Posibles causas de intoxicación en alimentos
Expertos en epidemiología consultados explicaron que entre las principales causas de intoxicaciones masivas en alimentos comunitarios se encuentran:
- Falta de refrigeración adecuada en productos perecederos.
- Manipulación de alimentos sin medidas de higiene.
- Agua contaminada utilizada en la preparación.
- Almacenamiento prolongado de granos y vegetales.
- Presencia de bacterias como Salmonella o E. coli.
Estas causas deben ser confirmadas a través de los análisis de laboratorio que actualmente realizan las autoridades.
Una tragedia que deja lecciones pendientes
La intoxicación en comedor comunitario de San Francisco no solo enlutó a una familia, sino que puso en evidencia la necesidad urgente de fortalecer los controles de salubridad en programas sociales.

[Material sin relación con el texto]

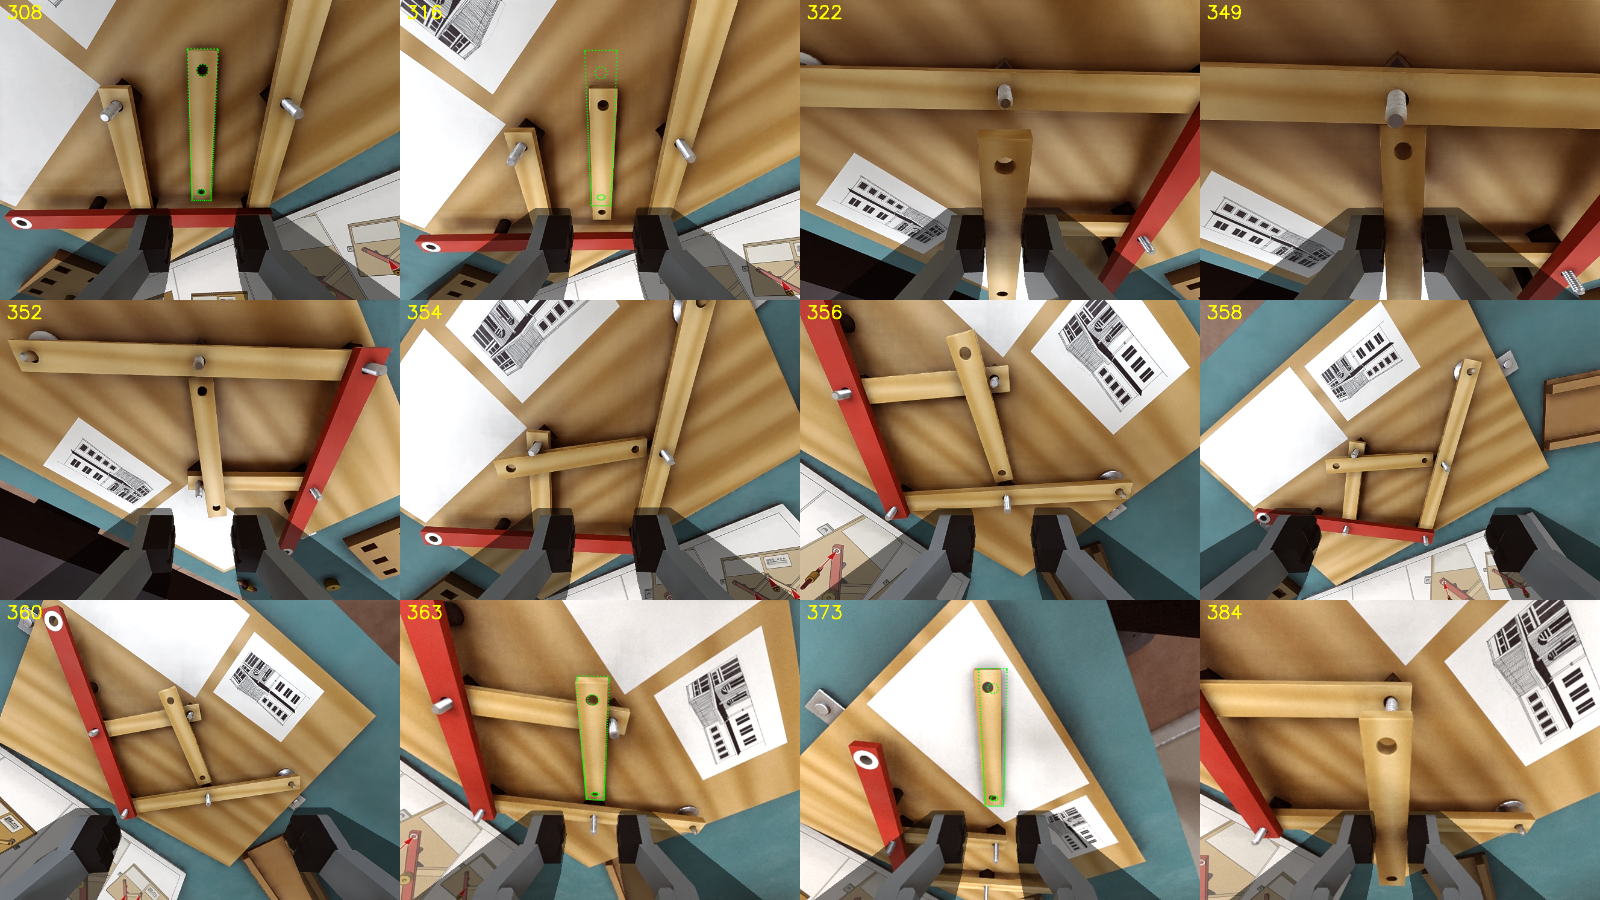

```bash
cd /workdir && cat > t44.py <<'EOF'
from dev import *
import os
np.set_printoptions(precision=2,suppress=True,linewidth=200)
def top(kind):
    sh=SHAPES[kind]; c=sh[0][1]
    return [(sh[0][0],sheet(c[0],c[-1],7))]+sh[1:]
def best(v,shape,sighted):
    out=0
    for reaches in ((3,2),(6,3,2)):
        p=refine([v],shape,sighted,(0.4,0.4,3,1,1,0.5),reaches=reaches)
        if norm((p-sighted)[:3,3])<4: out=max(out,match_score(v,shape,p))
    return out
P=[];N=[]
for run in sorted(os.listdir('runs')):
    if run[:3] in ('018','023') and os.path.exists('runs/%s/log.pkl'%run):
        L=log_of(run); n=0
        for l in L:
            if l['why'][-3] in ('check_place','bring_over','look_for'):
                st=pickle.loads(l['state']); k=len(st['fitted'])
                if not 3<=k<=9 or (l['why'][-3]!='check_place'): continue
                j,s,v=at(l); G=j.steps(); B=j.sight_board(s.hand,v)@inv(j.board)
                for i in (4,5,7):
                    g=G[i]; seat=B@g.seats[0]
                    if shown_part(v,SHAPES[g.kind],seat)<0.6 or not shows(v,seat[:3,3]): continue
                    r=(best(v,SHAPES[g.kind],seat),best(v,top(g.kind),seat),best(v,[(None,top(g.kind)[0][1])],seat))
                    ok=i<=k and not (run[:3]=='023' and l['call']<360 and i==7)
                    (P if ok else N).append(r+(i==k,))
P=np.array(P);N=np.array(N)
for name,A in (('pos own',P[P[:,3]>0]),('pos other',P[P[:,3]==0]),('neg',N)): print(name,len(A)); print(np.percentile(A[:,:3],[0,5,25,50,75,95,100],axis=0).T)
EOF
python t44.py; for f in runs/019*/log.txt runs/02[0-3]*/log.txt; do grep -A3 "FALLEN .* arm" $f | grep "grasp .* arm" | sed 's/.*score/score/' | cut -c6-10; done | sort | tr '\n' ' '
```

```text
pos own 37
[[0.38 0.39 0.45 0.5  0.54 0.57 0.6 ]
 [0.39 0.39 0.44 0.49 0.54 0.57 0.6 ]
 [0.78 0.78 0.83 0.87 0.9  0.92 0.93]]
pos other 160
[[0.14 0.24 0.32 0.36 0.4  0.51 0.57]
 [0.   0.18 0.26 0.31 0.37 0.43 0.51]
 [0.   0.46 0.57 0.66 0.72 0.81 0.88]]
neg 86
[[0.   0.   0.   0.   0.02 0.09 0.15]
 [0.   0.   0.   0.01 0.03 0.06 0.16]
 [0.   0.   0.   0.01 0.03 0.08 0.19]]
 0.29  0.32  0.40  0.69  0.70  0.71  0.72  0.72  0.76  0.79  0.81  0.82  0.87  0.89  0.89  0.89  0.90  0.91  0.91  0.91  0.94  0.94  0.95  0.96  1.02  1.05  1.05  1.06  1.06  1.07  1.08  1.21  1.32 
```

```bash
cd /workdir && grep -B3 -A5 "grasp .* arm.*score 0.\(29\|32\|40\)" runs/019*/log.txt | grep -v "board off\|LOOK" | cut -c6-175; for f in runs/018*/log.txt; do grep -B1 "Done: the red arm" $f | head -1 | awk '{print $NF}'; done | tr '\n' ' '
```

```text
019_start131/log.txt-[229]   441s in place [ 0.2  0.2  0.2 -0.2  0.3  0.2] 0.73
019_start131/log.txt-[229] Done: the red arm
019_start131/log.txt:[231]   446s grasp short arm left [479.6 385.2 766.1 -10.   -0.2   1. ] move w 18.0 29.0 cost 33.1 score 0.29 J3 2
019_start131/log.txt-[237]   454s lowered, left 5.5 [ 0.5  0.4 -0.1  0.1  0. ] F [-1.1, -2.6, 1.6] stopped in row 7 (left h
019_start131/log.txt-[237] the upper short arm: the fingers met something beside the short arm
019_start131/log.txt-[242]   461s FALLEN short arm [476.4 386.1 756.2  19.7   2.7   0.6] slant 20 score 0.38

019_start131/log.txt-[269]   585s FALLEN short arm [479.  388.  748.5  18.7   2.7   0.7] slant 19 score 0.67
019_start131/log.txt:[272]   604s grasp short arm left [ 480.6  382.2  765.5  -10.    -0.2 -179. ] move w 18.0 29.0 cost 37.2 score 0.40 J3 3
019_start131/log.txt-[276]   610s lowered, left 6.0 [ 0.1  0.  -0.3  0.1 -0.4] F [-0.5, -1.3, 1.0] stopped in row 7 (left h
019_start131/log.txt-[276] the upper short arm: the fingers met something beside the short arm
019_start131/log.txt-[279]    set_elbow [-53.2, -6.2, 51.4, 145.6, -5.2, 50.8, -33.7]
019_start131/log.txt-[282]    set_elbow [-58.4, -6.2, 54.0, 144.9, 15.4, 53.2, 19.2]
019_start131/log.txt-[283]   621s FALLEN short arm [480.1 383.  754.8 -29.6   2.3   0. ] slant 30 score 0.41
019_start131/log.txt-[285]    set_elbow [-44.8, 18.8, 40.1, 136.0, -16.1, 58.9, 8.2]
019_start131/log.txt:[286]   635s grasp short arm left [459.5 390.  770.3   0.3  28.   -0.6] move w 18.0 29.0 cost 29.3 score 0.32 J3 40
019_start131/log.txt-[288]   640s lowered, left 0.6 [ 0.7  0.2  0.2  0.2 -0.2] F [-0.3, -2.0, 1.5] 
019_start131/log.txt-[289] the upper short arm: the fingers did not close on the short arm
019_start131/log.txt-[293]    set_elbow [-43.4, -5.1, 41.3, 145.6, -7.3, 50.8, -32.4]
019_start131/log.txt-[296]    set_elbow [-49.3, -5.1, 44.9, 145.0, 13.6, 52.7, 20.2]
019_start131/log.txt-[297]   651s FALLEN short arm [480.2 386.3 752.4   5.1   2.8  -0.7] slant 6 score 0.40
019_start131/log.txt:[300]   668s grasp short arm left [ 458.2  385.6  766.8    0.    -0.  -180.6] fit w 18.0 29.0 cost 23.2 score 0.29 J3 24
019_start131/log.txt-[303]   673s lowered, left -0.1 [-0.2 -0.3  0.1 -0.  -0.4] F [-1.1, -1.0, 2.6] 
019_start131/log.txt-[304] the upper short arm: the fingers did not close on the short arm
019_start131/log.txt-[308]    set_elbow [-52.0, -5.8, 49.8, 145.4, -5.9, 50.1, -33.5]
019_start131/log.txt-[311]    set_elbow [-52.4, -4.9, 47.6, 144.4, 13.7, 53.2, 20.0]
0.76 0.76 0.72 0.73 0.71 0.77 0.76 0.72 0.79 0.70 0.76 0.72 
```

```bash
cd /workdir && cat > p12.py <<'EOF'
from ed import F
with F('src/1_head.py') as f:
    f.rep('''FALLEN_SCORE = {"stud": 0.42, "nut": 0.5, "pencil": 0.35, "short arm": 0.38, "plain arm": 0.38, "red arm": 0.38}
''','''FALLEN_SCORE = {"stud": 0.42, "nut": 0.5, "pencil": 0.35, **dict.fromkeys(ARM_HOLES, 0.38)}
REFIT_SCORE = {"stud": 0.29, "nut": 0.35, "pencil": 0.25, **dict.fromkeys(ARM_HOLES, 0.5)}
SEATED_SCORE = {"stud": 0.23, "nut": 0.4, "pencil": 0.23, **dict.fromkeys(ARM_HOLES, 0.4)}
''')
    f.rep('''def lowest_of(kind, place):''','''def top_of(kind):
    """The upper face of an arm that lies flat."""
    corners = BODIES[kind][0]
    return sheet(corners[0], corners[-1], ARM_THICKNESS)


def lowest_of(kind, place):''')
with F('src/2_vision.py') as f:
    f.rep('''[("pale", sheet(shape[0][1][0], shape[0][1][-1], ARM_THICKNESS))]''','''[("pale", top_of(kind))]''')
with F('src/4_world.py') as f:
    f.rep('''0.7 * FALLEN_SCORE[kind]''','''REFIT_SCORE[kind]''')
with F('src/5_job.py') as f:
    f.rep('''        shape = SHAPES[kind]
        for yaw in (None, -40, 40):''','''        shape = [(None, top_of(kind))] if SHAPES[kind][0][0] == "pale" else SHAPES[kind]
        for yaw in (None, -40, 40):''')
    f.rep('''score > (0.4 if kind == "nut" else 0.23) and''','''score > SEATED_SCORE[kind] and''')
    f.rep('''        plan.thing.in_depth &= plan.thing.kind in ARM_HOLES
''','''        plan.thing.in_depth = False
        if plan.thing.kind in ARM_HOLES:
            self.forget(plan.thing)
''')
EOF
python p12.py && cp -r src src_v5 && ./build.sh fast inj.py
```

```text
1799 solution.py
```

La comunidad, que hasta hace pocos días veía en el comedor Nueva Esperanza una oportunidad de alivio alimentario, hoy enfrenta miedo y desconfianza. Muchos vecinos han dejado de acudir a centros comunitarios similares mientras esperan que se aclaren los hechos.
Conclusión
La muerte de Juan Carlos Mencía Rey, de 9 años, tras la intoxicación en comedor comunitario de San Francisco, marca un antes y un después en la percepción de estos espacios de asistencia social. Aunque los comedores cumplen una labor fundamental en comunidades de bajos recursos, el caso evidencia la necesidad de mayor supervisión, controles de higiene y acompañamiento institucional para garantizar la seguridad alimentaria de miles de familias.
Las autoridades ahora tienen la responsabilidad de esclarecer las causas de la intoxicación, aplicar sanciones de ser necesarias y, sobre todo, restablecer la confianza de la población en los programas sociales comunitarios.